Pondering Paris
FRANCE | Tuesday, 26 May 2015 | Views [114] | Scholarship Entry
I had just arrived in Paris, and that fact alone seemed to energize me. It was the type of energy that released itself slowly and carried me like a great tide despite jet-lag and exhaustion. As the bus cut and chiseled its way through the traffic, I was fixated by the strange new world outside my window. Romance mingled with urine as beggars sifted through bins for food scraps. I spied cobbled alleyways calling out to me, enticing me to approach without a map and get lost in a criss-crossed hullabaloo of litter and the tickling aroma of spring flowers. Tulips stood plentiful, in war formation as kids charged over the top of them.
The bus edged through the traffic like the faulty zipper on the jersey you choose not to wear because it takes too long to coax the zipper upwards. In the midst of trying to cut through the pandemonium of Parisian traffic, our bus stopped in the middle of the road. The driver attempted to coax the bus back to life as cars began to honk at us. Suddenly, he dashed out the bus and disappeared down a side street.
As minutes passed, a long wail of a siren took over from the honking of the horns. To my horror I realised an ambulance had managed to edge through the wall of cars without realising that once it got through it all, it would be stuck behind our bus. With no solution in sight and our shady bus driver still not having made his grand reappearance, all of us on the bus were at a loss on what to do. Some people had started banging their fists against the bus to vent their annoyance. A French woman who had enough of being stuck fought her way onto the bus and sat at the driver’s seat. She fumbled around, exactly like our driver had, but the bus remained stationary.
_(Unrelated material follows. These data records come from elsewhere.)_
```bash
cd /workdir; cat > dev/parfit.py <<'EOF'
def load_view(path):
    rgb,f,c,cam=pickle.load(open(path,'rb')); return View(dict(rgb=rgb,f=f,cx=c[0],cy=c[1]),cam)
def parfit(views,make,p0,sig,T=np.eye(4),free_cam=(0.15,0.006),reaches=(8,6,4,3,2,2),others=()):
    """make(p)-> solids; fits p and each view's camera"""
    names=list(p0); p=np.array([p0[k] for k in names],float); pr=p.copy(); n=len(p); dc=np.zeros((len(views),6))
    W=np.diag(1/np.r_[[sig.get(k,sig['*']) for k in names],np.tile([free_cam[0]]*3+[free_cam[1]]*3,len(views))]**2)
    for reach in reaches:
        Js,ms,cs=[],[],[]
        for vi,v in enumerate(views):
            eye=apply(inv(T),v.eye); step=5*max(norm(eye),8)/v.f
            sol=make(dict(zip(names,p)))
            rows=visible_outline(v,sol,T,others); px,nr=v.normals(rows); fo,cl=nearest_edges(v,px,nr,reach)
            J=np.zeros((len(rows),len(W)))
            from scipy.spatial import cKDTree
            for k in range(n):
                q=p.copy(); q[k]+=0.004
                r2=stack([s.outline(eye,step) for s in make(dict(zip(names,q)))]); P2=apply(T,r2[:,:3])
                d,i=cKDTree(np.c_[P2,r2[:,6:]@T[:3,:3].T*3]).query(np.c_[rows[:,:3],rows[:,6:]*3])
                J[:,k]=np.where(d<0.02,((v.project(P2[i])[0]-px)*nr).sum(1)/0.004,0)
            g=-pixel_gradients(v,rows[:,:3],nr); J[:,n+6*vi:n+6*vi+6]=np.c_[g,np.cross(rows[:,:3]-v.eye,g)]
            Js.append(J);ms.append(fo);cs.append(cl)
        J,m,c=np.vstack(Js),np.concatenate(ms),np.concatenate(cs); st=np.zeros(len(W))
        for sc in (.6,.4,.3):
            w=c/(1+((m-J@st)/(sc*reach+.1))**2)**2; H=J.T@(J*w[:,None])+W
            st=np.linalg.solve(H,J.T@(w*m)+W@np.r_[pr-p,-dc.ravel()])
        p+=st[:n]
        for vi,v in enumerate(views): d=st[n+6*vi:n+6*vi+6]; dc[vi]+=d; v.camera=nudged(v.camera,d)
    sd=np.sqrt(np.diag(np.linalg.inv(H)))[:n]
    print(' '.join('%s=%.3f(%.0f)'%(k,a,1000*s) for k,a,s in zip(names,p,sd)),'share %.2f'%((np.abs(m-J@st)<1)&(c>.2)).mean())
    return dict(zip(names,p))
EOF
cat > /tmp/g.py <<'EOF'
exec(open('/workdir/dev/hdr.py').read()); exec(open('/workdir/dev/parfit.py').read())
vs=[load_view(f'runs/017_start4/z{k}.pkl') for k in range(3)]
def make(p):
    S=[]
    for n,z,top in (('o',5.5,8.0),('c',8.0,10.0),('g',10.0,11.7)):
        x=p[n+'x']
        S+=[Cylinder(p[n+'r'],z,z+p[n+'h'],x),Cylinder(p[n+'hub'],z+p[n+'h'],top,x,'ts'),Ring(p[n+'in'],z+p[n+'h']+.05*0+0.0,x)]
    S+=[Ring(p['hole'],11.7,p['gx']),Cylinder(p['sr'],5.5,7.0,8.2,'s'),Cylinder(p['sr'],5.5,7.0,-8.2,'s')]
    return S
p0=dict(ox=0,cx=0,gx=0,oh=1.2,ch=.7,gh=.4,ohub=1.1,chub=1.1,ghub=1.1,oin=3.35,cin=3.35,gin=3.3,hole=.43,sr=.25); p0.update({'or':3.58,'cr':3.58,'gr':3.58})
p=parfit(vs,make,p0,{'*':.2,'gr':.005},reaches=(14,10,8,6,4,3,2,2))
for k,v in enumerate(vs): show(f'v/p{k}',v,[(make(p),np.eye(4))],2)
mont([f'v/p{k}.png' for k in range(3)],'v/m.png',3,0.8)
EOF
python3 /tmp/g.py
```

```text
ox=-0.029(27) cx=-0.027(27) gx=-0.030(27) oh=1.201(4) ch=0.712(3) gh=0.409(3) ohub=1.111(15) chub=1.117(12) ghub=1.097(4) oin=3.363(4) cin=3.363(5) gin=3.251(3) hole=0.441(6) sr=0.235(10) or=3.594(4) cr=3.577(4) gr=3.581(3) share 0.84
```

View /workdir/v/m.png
As tempers around us threatened to explode, we caught sight of what looked to be our bus driver. Relieved, we cheered for him as he ran to the side of the bus, drenched in sweat as fluid, molten French, not found in the tourist phrase books, spewed out from car windows. I wished that Paris' motorists could see this as less of an inconvenience. Whilst in New Zealand a traffic jam would have annoyed me too, but here- in Paris- it was a spectacular passion- filled adventure! Twenty minutes into my long anticipated introduction to the City of Love, and I was in my element, the world in my hands. In the driver’s hand… a can of petrol.